Тогда Суворин дал понять своему вечному протеже, что такие вопросы лучше решать при личной встрече. Но даже после состоявшегося разговора Михаил Павлович, возможно, не понял, что он сам и его карьера безразличны Суворину, что тот всего лишь попытался через него вернуть былые отношения с Чеховым. 26 января, вернувшись из Петербурга в Ярославль, он накатал в Ялту огромное письмо. Описал слезы Суворина, волнение и «пылающие щеки» Анны Ивановны. Изложил точку зрения Алексея Сергеевича на причины расхождения: «Антоша не захотел простить моей газете ее направления. <…> Я знаю это… <…> Я помню, как еще в Ницце, когда мы с Антоном Павловичем шли поберегу, или, кажется, по какому-то говенному бульвару, я спросил у Чехова: „Отчего Вы не пишете в ‘Новом времени’?“ И Чехов вдруг сверкнул глазами, как только может сверкать он один, и сказал резко: „Оставим этот разговор“. Я отлично помню это».

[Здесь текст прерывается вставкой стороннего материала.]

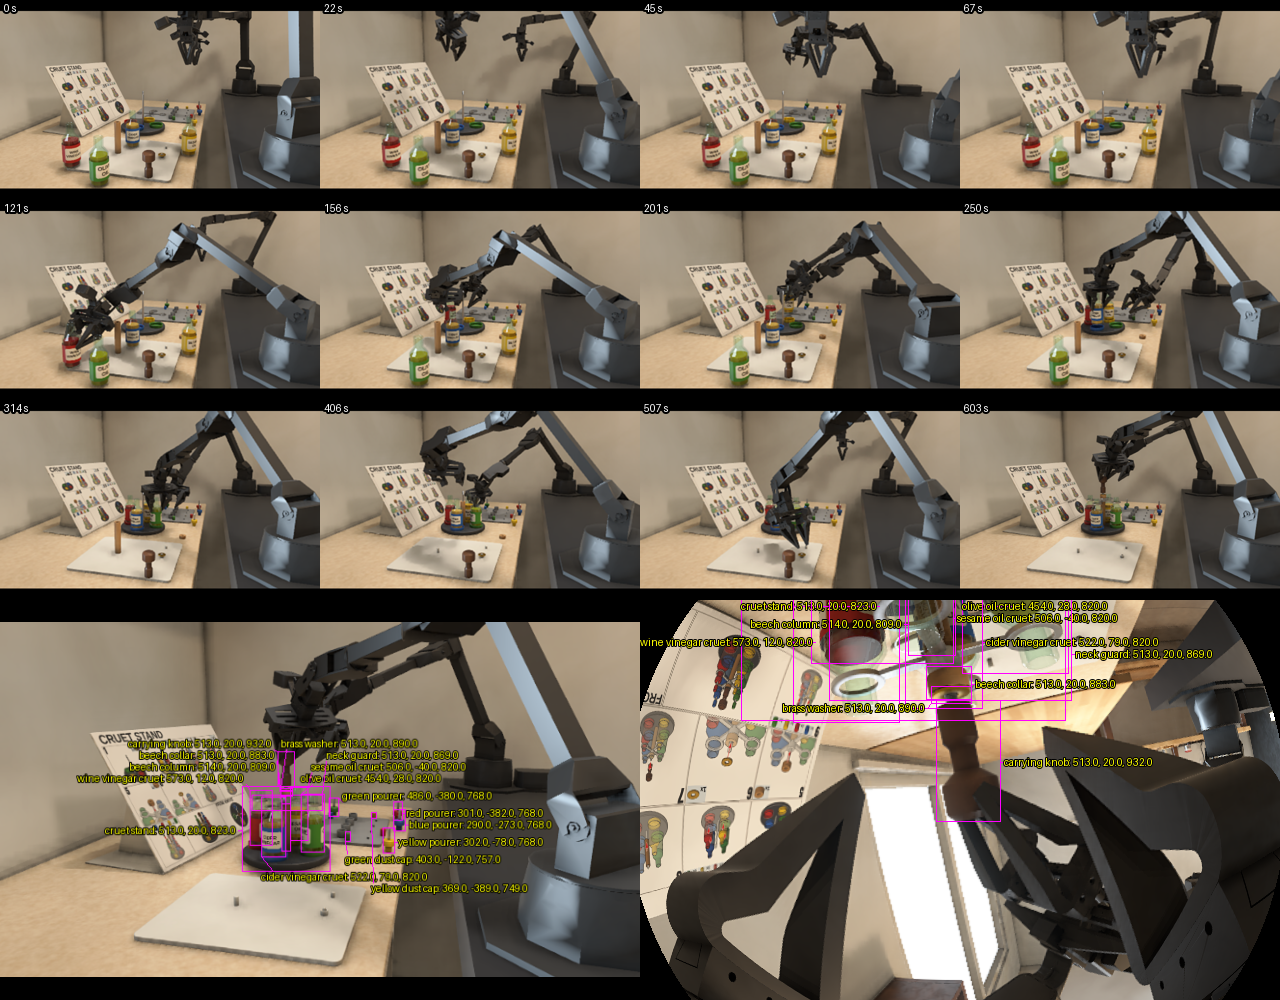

Суворин высказался и насчет договора с Марксом: «Нет, нет, здесь есть что-то темное, необъяснимое… <…> Конечно, я сознаю, что у нас относительно Чехова был непорядок… Мы теряли его рукописи, путали счеты. Я знаю это и сознаю, что это скверно. <…> Нет, Чехов не искренен!» Михаил Павлович передал, уверяя, что старается «сохранить точные слова», отношение Суворина к Чехову: «Я ужасно любил и люблю Антона. Знаете, с ним я молодею… Ни с кем в моей жизни я не был так откровенен, как с ним… И что это за милый, великолепный человек! Я с радостью выдал бы за него Настю».